If the Marauders weren't so mean to Snape would he have been nicer to Harry.

pippin_999 foxmoth at qnet.com
Wed Aug 7 16:53:07 UTC 2013


No: HPFGUIDX 192498


> --- In HPforGrownups at yahoogroups.com, "corey" <coverton1982@> wrote:
> >
> > Hey group, just thought I would post a topic on the group cause the group's been kind of dull, not many messages. But does anyone think that if James, Sirius, Wormtail, and Lupin weren't mean to Snape do you think he would be nicer to Harry?
> > 
> > Corey
> >
ncfan:
> Erm, I'm not so sure myself. If the Marauders were nicer to Snape, but Lily still ended up with James, I feel like Snape still would have been pretty nasty to Harry. Not as nasty, perhaps, but still nasty; Snape's really not a nice person, after all.


Pippin:
Harry wasn't the only Marauder relative. If that's what it really was about, then Tonks and Teddy should have been targets, not to mention that Sirius had scads of cousins, one of whom Snape actually liked. 

No, I think that in his heart of hearts Snape wouldn't have given two knuts who Harry's father was if his mother had been anyone but  Lily. Harry would have been treated with the same cool disdain that most of Snape's students got except when Snape was particularly annoyed with them. But Harry was Lily's son by another man, and I think that even if Lily had chosen someone Snape liked or admired, those feelings would not have survived losing Lily to him.  

 Not that I think the bullying was harmless or only pushed Snape down a path he was going to take anyway. I think it contributed to Snape's tolerance of cruelty and undermined the moral lesson Dumbledore always tried to teach: if Snape could be treated as if his mere existence was a crime, then why should Muggles or Muggleborns be any different?

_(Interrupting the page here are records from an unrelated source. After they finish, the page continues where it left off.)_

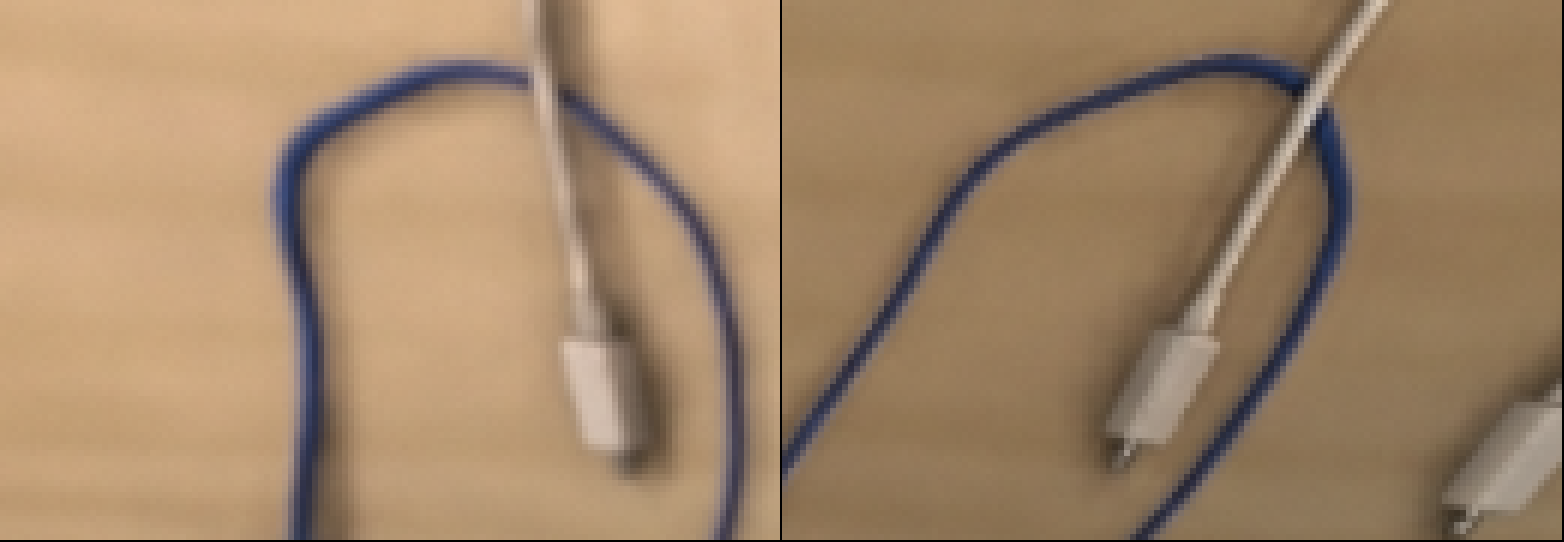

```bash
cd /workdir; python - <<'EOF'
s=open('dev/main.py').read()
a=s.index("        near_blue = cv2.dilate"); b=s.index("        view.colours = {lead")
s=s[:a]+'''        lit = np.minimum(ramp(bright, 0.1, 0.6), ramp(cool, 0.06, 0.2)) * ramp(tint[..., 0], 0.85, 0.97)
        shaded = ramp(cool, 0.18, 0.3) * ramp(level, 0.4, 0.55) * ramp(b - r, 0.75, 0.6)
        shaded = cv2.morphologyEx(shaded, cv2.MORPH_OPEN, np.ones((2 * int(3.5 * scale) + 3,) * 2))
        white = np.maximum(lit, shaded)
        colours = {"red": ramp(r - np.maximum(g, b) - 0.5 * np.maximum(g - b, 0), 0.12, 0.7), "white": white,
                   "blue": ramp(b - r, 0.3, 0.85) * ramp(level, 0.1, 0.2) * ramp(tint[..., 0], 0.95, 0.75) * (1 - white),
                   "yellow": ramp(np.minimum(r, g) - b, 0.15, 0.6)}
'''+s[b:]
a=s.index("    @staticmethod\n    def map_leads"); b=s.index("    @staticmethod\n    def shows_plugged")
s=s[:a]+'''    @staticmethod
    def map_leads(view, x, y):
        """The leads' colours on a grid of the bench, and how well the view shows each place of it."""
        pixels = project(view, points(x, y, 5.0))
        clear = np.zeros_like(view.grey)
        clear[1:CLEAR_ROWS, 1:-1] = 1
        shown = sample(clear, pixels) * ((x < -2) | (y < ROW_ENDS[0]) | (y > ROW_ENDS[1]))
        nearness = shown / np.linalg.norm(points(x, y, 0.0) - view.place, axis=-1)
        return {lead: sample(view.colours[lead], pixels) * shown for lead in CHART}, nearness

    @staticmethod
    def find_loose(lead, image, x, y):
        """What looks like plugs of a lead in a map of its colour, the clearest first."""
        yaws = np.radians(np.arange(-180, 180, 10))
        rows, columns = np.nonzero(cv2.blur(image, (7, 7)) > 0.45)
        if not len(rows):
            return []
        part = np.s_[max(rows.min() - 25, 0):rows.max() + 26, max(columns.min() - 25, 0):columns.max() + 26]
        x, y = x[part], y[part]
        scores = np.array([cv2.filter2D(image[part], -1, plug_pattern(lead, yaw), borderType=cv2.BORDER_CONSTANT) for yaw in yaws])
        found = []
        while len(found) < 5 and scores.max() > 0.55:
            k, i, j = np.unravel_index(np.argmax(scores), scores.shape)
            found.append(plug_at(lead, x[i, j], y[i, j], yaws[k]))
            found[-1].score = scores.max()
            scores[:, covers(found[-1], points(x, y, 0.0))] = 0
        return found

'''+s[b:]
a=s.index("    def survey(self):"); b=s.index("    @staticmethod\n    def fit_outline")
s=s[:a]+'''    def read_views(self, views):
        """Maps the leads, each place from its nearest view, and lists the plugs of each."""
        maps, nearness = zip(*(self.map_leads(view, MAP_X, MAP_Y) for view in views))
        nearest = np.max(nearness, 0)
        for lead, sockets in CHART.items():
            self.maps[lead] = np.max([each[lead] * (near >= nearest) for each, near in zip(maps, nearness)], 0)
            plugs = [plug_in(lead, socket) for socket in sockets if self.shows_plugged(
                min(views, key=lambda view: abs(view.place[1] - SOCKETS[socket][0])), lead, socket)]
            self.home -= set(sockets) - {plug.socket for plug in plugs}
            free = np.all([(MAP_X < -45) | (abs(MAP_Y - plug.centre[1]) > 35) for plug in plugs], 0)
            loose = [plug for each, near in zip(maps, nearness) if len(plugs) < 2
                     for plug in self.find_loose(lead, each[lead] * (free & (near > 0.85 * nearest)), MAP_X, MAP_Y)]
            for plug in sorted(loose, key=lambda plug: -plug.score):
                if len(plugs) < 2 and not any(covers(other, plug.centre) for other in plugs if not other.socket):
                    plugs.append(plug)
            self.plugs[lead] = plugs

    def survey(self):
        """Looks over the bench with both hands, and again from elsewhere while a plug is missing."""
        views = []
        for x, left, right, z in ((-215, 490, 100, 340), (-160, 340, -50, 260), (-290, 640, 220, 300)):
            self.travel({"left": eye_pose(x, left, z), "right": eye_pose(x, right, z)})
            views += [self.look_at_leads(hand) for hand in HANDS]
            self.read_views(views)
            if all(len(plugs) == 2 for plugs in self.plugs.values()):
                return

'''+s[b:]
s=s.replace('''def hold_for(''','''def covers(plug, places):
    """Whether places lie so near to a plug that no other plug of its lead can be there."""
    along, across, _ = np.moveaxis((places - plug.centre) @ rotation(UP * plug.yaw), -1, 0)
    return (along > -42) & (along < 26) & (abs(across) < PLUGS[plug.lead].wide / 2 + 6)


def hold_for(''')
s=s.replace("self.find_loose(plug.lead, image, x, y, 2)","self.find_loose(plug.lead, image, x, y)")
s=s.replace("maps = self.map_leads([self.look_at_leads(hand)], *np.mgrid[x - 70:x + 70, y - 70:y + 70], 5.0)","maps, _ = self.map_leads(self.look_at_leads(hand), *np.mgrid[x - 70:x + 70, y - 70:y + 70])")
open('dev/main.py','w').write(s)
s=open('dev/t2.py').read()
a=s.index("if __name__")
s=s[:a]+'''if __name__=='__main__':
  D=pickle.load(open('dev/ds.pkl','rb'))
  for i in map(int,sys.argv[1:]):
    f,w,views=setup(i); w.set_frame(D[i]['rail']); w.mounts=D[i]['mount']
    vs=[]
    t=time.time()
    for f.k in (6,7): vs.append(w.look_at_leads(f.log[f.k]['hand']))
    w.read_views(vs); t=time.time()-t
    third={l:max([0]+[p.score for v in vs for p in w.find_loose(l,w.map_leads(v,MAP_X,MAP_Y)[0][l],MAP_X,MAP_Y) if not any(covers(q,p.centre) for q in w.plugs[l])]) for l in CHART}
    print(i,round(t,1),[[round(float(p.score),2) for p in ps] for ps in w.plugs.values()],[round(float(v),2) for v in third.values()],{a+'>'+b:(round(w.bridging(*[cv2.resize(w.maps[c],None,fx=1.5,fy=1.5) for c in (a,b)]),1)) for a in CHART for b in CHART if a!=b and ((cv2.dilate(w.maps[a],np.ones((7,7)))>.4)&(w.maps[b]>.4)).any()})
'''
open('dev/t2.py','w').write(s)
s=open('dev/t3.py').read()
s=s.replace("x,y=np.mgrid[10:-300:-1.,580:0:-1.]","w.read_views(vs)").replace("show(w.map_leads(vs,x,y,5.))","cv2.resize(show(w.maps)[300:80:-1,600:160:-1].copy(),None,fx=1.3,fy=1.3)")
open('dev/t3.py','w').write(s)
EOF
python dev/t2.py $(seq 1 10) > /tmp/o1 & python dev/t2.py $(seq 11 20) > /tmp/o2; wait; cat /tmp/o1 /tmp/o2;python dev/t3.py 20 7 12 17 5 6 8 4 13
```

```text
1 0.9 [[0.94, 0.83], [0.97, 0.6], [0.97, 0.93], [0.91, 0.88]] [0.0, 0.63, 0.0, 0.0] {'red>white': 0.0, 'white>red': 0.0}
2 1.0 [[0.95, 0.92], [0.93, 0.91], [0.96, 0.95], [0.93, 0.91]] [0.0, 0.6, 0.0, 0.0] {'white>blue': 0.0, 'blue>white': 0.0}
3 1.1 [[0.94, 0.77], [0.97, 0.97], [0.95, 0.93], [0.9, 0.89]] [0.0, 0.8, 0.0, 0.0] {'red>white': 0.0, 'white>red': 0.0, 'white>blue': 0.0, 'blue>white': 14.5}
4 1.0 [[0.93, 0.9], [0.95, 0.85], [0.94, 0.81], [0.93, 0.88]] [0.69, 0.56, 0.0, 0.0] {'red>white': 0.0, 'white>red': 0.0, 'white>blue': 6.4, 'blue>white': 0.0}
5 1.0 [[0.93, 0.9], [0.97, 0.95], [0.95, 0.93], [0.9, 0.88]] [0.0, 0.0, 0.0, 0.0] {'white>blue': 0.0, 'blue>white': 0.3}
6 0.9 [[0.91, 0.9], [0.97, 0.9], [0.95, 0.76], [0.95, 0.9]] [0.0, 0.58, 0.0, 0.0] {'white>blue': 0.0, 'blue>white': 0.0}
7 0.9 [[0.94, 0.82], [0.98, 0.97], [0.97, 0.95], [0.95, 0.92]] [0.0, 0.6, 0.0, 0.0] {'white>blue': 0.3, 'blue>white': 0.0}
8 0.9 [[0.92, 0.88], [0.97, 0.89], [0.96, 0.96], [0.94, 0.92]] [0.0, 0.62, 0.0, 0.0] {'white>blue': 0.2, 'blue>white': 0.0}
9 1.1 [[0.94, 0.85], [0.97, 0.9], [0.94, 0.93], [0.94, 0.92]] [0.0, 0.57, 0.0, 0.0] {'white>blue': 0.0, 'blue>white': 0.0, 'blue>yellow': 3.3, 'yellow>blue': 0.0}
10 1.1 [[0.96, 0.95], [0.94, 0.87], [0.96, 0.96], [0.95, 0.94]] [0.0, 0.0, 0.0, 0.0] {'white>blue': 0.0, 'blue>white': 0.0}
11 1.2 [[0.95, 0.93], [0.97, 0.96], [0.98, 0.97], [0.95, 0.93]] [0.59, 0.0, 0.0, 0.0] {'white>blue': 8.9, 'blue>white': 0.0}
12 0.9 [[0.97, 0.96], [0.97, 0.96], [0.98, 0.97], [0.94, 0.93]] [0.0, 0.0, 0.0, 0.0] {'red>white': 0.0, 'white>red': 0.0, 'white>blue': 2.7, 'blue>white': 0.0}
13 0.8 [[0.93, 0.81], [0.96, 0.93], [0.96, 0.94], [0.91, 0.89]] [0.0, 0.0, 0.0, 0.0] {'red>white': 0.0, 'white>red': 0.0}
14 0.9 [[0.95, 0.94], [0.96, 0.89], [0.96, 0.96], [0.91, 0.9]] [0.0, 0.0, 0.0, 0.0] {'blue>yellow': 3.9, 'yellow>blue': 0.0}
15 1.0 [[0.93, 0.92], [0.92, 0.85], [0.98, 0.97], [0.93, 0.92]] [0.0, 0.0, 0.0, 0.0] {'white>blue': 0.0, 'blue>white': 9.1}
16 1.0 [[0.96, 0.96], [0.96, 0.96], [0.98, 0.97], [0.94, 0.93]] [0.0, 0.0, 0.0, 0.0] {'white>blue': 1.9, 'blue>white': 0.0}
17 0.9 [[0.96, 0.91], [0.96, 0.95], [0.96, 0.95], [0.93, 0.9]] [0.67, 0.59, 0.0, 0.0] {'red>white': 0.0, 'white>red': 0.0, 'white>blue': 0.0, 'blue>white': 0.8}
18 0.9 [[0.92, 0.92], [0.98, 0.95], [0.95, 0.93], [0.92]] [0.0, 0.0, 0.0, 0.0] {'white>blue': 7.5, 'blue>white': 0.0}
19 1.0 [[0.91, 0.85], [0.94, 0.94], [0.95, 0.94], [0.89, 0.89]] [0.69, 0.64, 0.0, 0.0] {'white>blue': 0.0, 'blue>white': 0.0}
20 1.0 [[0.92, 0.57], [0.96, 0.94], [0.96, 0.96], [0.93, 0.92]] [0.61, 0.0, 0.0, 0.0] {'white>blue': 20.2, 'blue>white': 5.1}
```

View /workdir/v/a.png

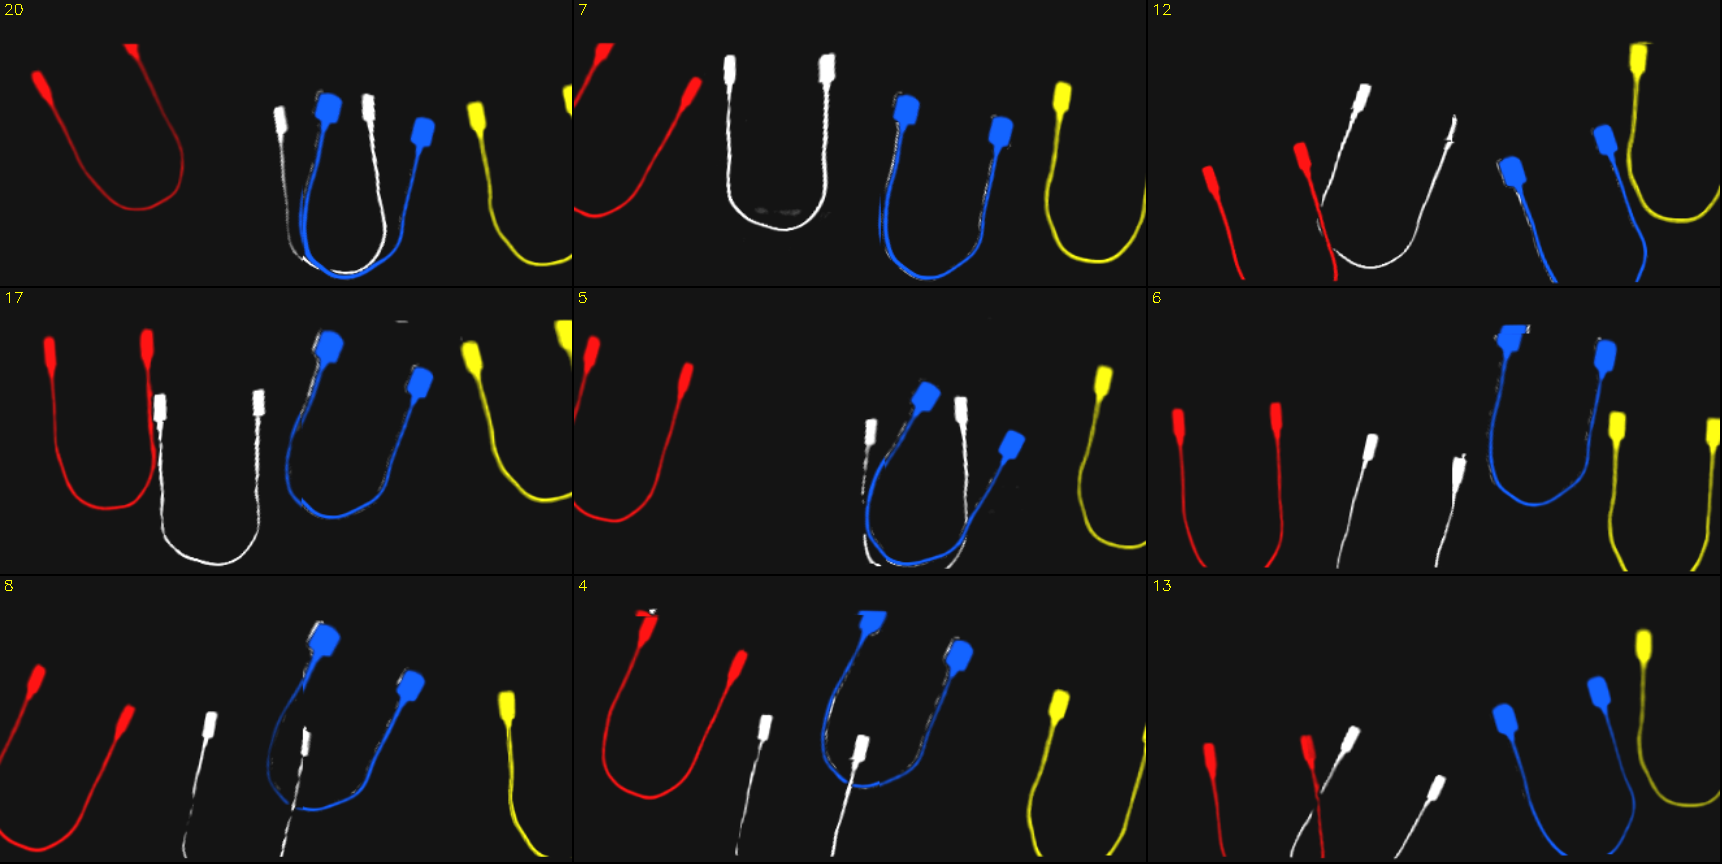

We don't know that Sirius wasn't punished for the prank, only that he wasn't expelled as Snape thought he deserved to be. We also know that James and Sirius were both punished many times for other transgressions, and it seemed to have no more effect on them than it did on the Weasley twins. 

Snape, IMO, wanted the Marauders expelled to get them out of his hair (and James away from Lily), not reckoning that others would probably take their place. But from Dumbledore's point of view, throwing them out would just remove them from whatever influence he had. Harry sees expulsion as the end of the world, or of his future as a wizard at any rate, but Sirius and James both had means of their own. Except that it would have parted them from Lupin (and Lily) they had no more reason to dread it than Grindelwald did. 

All five, the Marauders and Snape,  were engaged in activities that would have forced Dumbledore's hand if they'd been exposed: the Marauders for being illegal animagi and setting a werewolf loose, Snape for consorting with Death Eaters. A general crackdown on student behavior would have been bad news for all of them.

 As much as Snape believed that Sirius had gotten away with attempted murder,  he had reasons to let the authorities regard the incident as closed. And as much as the Marauders would have liked to stop Snape from spying on them and hexing them whenever he got the chance, they couldn't complain too much without  drawing attention to their own secrets. 

Much of the time Snape saw little reason to be nice to people. But whether Snape was nice or not nice depended on the circumstances: he had a range of behaviors, like most of us. We can see him struggling to find an outlet for his anger that wouldn't alienate him from Lily. He was not at all like Riddle, who never had a friend, or wanted one.